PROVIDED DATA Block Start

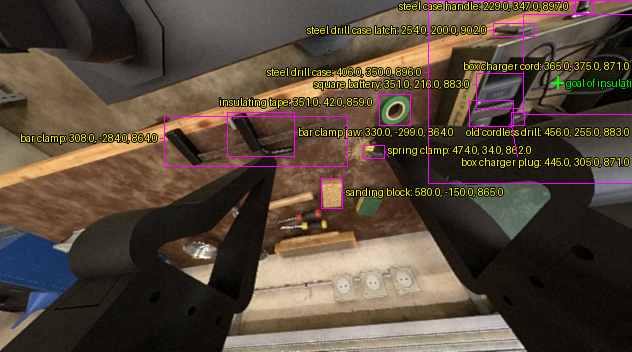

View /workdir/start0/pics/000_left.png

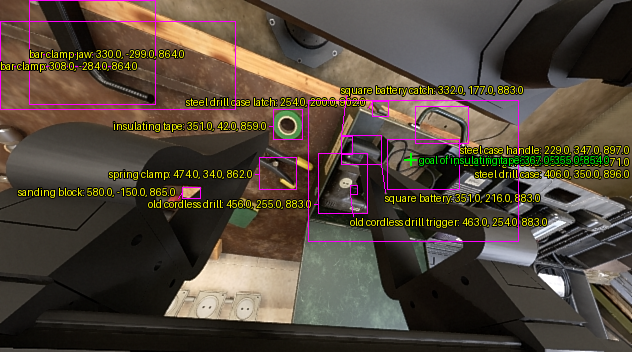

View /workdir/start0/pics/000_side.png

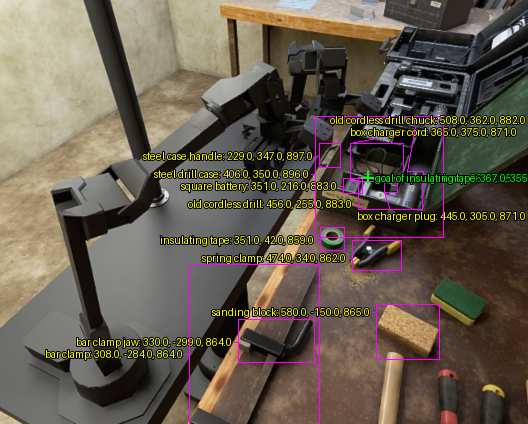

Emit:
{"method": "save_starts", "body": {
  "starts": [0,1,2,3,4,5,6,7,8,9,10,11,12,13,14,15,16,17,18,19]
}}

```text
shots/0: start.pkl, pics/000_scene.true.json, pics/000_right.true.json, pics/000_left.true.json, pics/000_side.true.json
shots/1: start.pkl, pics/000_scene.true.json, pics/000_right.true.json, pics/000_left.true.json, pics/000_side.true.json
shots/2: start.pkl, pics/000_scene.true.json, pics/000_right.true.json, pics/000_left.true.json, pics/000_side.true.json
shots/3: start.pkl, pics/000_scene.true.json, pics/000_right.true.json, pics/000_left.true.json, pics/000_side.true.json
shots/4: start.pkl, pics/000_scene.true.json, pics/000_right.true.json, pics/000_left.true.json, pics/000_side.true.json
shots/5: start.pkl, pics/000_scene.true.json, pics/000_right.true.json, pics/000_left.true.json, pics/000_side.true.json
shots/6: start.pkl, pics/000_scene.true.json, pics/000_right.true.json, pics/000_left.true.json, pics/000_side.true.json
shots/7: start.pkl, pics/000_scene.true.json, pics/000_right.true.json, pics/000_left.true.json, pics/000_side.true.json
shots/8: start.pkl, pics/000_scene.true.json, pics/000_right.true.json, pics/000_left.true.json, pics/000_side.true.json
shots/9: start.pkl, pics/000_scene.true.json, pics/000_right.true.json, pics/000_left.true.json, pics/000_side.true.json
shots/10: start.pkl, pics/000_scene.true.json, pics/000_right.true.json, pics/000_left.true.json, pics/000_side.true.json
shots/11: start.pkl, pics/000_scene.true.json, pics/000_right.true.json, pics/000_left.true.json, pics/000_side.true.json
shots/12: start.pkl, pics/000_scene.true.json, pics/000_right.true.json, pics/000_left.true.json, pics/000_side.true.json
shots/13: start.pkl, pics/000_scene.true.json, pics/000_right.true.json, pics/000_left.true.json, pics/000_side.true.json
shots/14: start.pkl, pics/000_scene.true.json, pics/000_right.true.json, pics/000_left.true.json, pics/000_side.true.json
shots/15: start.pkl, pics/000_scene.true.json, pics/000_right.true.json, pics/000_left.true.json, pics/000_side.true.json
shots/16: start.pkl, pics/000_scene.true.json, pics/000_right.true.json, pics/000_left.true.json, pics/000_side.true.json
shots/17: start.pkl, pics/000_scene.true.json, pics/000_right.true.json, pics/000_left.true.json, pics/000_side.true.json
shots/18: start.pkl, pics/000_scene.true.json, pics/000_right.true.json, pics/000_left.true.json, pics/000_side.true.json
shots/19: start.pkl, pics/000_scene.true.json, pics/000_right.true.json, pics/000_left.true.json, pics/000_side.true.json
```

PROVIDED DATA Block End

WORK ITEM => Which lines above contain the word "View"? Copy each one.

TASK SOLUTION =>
View /workdir/start0/pics/000_left.png
View /workdir/start0/pics/000_side.png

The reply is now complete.